Nine Digital Pty Ltd
- Company type: Subsidiary
- Industry: Media
- Founded: 1997; 29 years ago
- Headquarters: Sydney, Australia
- Products: Television, Digital, Events
- Parent: Nine Entertainment Co. (2013–present)

= Nine Digital =

Australian digital media company

Nine Digital Pty Ltd (formerly Mi9) is an Australian digital media company and subsidiary of Nine Entertainment Co.

==History==

Ninemsn was originally formed in 1997 as a joint venture between Microsoft and PBL. The ninemsn website operated as the main website for the Nine Network and MSN in Australia.

The Ninemsn company was renamed Mi9 in 2013, and in October 2013, Microsoft sold its 50% stake in the company to Nine Entertainment. Mi9 was subsequently renamed Nine Digital.

== Services ==
=== 9Honey ===
Women's network 9Honey was launched as a fashion site in April 2015. Nine subsequently brought together several online brands under the a single women’s network called 9Honey in 2016. This change saw the fashion and beauty website rebranded as 9Style.

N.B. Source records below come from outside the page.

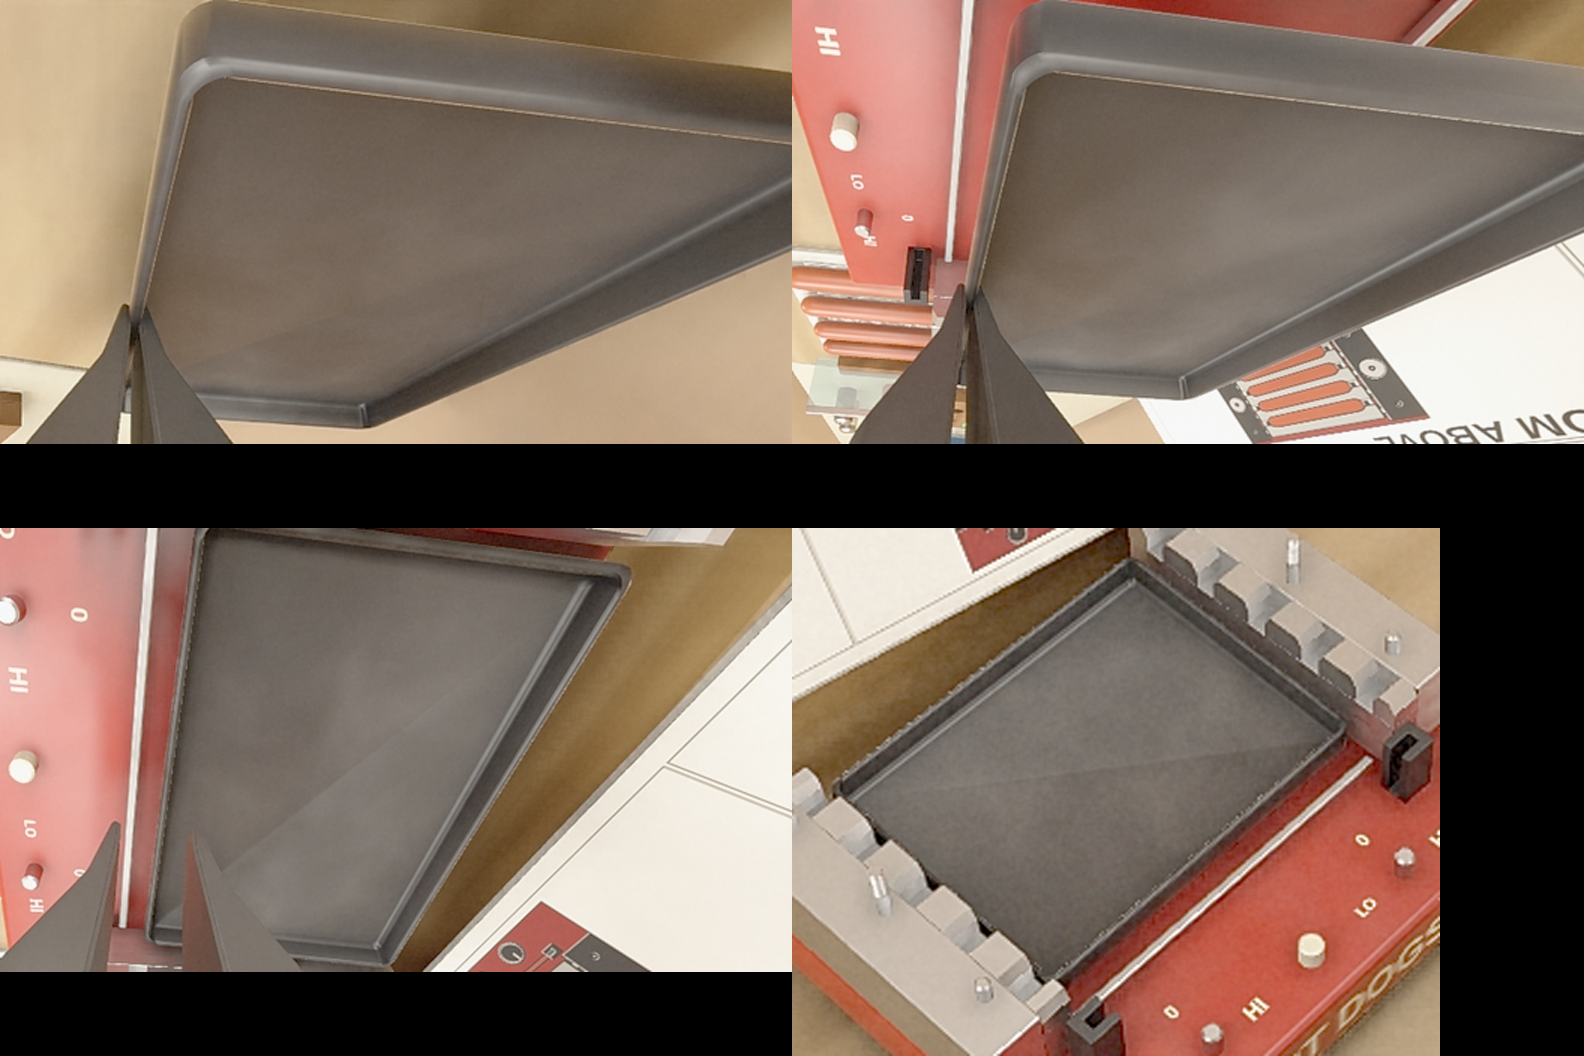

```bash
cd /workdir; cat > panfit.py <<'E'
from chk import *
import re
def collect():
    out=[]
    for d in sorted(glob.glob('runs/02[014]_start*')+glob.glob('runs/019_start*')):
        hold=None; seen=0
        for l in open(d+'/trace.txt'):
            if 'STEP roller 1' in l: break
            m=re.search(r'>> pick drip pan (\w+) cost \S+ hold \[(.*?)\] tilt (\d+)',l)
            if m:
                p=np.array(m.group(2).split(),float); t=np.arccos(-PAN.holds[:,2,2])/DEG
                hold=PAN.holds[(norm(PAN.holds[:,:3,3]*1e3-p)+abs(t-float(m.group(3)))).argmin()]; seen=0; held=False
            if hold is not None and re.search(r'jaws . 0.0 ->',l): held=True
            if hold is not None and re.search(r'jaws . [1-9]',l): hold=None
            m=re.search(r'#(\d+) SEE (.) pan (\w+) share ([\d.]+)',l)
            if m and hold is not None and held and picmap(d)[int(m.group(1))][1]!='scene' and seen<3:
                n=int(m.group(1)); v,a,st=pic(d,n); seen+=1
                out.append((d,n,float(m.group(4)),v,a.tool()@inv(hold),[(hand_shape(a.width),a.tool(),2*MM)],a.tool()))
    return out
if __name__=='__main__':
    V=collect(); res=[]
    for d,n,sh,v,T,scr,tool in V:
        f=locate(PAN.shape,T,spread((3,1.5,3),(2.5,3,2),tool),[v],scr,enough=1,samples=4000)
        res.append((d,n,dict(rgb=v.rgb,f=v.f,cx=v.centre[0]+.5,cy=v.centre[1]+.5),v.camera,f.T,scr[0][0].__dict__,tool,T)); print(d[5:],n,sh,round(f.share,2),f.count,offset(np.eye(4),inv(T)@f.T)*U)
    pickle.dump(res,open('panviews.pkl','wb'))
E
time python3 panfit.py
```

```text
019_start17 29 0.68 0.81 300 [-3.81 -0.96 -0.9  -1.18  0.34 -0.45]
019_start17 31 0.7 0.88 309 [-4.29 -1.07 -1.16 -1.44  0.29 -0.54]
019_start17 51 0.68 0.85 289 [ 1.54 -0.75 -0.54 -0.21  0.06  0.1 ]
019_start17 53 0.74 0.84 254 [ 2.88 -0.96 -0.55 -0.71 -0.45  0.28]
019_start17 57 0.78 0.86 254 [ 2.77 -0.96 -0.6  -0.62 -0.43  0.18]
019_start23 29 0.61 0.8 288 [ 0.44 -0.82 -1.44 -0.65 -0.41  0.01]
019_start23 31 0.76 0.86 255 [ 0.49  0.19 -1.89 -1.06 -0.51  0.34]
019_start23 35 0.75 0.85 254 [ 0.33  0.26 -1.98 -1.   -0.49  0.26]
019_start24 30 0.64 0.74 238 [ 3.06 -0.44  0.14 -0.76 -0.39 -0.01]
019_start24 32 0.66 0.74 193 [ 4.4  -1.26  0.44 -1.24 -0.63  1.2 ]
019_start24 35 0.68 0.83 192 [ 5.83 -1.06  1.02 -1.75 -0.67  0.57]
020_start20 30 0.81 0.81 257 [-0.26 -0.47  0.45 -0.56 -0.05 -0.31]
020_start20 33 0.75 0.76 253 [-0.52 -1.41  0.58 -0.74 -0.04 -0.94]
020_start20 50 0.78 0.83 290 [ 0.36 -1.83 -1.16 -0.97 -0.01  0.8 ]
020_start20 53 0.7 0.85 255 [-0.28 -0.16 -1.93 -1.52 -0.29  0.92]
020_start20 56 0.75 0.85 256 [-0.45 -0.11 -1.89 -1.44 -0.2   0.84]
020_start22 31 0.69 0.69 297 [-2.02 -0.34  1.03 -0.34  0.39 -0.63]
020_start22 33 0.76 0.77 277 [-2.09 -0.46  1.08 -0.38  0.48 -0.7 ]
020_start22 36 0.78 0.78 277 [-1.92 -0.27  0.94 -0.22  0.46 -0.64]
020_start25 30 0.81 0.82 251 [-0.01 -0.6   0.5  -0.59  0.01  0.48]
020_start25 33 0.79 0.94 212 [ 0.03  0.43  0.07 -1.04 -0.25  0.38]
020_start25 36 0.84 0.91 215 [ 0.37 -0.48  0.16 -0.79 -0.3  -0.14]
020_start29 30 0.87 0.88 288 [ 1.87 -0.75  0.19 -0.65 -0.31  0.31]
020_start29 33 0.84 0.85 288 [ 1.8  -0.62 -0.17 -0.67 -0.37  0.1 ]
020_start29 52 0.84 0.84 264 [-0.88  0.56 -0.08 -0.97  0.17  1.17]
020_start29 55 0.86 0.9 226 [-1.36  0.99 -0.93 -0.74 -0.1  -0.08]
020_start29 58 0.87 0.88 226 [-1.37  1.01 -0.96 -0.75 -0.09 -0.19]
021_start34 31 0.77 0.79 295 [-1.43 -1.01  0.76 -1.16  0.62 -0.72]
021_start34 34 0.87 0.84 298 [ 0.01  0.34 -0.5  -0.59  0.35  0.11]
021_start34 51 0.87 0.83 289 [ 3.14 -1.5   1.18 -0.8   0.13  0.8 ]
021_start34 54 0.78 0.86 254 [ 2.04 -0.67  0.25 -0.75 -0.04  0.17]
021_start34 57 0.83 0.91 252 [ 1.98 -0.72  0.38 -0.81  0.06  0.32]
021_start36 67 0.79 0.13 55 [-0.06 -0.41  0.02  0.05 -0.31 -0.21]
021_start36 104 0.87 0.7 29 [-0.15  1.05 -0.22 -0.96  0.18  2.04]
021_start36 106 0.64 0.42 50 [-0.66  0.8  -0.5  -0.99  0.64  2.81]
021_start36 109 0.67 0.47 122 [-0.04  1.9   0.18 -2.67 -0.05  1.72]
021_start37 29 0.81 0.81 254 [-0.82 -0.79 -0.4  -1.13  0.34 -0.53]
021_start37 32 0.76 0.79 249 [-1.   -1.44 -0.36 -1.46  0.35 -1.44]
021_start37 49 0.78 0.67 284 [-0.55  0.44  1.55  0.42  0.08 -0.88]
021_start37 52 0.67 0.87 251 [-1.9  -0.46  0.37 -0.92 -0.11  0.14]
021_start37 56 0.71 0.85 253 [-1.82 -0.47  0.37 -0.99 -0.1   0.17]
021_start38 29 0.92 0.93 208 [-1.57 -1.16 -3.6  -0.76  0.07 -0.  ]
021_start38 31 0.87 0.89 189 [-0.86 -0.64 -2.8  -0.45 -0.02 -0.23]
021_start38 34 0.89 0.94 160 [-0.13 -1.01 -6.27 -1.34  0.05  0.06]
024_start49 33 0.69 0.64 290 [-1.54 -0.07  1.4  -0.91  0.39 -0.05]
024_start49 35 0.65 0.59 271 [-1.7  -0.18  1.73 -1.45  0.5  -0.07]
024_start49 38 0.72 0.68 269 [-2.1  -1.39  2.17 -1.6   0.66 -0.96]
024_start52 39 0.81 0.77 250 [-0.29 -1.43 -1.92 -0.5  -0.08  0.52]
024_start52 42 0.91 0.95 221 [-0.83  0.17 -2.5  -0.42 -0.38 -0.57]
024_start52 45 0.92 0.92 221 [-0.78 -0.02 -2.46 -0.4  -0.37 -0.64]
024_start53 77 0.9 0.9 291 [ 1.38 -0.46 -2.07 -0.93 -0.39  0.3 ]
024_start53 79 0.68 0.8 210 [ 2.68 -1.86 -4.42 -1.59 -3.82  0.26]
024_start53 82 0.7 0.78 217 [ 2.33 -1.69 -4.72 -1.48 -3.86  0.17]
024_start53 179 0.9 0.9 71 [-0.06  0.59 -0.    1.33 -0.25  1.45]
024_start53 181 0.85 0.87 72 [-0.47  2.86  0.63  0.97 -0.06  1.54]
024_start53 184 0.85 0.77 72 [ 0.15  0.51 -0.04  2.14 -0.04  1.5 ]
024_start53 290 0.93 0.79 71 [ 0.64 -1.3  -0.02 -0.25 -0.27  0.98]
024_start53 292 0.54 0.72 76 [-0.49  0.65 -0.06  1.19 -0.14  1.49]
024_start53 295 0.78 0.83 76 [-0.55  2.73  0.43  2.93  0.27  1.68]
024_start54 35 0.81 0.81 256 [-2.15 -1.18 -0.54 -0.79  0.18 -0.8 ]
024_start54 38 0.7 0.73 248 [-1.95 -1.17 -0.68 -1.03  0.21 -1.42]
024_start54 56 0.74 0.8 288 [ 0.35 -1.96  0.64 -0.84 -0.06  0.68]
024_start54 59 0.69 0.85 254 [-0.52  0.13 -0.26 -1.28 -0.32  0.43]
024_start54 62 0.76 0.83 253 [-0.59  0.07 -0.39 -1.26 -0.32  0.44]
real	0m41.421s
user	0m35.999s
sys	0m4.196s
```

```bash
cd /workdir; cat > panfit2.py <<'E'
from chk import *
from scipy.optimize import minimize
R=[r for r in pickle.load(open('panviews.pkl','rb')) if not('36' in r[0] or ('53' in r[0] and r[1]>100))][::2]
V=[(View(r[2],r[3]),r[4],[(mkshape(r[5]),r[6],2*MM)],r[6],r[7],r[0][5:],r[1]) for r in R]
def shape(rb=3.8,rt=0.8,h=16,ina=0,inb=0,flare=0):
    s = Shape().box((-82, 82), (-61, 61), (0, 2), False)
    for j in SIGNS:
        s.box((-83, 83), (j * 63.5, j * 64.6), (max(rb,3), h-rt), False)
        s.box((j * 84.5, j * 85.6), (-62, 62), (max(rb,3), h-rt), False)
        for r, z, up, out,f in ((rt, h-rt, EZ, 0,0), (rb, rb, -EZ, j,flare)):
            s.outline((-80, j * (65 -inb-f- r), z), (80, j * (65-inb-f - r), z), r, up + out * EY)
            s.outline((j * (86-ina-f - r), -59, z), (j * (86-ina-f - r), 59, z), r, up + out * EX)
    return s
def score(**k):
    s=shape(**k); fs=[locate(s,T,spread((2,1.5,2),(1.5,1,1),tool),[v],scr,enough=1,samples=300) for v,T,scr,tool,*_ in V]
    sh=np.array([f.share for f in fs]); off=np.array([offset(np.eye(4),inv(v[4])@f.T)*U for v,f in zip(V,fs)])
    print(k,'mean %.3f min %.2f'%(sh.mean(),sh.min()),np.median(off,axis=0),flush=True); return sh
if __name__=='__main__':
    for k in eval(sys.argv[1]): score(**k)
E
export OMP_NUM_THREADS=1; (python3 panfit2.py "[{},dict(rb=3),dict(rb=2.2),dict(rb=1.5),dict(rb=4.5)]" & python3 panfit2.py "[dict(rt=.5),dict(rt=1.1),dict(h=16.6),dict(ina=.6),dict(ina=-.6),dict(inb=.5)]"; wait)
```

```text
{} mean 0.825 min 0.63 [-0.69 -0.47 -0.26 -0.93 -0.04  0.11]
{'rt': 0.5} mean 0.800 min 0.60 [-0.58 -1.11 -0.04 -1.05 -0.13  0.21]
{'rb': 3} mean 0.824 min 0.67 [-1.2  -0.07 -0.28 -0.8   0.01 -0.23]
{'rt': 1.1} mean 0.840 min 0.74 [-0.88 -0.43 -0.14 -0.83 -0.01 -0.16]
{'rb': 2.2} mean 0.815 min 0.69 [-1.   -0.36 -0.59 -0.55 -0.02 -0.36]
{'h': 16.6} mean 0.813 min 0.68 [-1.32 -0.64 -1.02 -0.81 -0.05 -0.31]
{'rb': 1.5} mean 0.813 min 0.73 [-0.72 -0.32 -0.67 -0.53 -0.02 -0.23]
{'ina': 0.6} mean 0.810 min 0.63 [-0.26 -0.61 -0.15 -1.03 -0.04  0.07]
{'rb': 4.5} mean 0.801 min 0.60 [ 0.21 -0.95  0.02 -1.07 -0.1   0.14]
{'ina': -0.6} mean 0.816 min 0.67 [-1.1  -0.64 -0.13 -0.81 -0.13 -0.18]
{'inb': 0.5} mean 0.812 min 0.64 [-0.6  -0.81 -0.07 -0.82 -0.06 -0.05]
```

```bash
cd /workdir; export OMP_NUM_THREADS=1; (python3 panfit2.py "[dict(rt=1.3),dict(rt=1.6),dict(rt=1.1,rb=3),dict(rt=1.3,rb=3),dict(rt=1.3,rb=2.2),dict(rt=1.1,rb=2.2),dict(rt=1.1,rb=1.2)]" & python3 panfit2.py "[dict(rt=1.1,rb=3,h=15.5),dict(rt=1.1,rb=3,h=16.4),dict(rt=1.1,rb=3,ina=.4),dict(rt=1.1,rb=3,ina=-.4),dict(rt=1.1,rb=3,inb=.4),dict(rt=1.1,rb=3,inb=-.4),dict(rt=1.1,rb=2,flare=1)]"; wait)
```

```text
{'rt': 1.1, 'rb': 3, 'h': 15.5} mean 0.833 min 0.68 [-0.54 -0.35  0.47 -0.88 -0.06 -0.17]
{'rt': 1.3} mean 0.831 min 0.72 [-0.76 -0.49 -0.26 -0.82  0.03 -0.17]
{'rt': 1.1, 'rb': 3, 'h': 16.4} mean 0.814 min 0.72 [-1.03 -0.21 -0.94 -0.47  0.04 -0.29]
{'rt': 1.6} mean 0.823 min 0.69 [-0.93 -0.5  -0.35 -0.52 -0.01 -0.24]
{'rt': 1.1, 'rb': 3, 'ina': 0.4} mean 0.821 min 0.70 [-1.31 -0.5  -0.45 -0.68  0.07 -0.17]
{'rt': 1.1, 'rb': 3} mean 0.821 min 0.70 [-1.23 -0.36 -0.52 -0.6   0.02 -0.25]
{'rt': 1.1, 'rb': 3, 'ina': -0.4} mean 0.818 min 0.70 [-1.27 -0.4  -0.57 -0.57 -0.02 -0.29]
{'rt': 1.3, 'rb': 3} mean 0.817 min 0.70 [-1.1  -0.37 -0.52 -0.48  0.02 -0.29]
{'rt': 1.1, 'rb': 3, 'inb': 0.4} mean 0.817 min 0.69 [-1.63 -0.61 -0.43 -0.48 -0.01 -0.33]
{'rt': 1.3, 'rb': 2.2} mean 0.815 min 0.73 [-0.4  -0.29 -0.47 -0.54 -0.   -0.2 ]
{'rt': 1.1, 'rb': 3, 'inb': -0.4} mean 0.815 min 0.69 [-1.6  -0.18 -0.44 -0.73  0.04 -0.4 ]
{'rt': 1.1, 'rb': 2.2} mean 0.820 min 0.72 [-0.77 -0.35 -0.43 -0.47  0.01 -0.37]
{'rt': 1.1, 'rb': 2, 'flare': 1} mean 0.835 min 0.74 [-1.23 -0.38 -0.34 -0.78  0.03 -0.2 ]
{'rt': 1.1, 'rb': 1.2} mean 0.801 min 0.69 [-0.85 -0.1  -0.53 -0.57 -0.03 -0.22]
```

- 9Honey | Binge: a site concerning television, streaming media and literature. It produces book reviews through its Booktopia brand and podcasts including Honey Mums and What the F is for Dinner.
- 9Honey | Celebrity: an entertainment, pop-culture and celebrity news site.
- 9Honey | Coach: a health-focused motivational site.
- 9Honey | Homes: an interior design and home styling site.
- 9Honey | Kitchen: a culinary site including recipes and cooking tips and stories.
- 9Honey | Mums: a site aimed at mothers including stories and insights on parenting.
- 9Honey | Style: a beauty and fashion site formerly branded as simply 9Honey.
- 9Honey | Travel: a travel and tourism sight including stories and recommendations.
- 9Honey | You: a female empowerment and inspiration site aimed at assisting women to meet their goals.

=== 9Now ===

Catch-up service 9Now was launched in 2016, replacing previous catch-up service 9Jumpin.

=== 9Saver ===
9Saver is a joint-venture with RevTech Media and an online money-saving site.

=== Future Women ===
Future Women is a brand aimed at professional women through events and workshops, an on-platform community and journalism.

=== Nine.com.au ===

Formerly a joint venture with Microsoft, website Ninemsn was renamed nine.com.au in 2016.

=== Pedestrian Group ===

Pedestrian is a youth digital news and entertainment website based in Sydney. It is part of the larger Pedestrian Group, which itself is wholly owned by Nine Entertainment. As of March 2022 Pedestrian also owns the Australian brands Vice Media (Australia), Business Insider Australia, Gizmodo Australia, Refinery29, Lifehacker Australia, Kotaku, Pedestrian JOBS, and Openair Cinemas'.

=== Stan ===

Stan is a subscription streaming service established in 2015.

== Former services ==
=== CarAdvice ===
CarAdvice is Australia's largest independent automotive content publisher. Its sister publication is BoatAdvice. In 2020, Nine announced plans to phase out the CarAdvice brand in 2021 in order to focus on its Drive brand.

=== Find a Babysitter ===
Find a Babysitter is Australia's largest online babysitter website started by Delia Timms and Jeff Bonnes in 2005. The couple divested from the company after five years. The website subsequently came under the control of Nine Entertainment. Nine sold the website back to Timms and Bonnes in 2021.

=== RSVP ===
RSVP is an online dating service purchased by John Fairfax Media in 2005. It merged with Oasis Active in 2014, whose co-founders David Heysen and Daniel Haigh were subsequently brought on to manage the combined entity. Nine sold RSVP to Heysen and Haigh in 2021.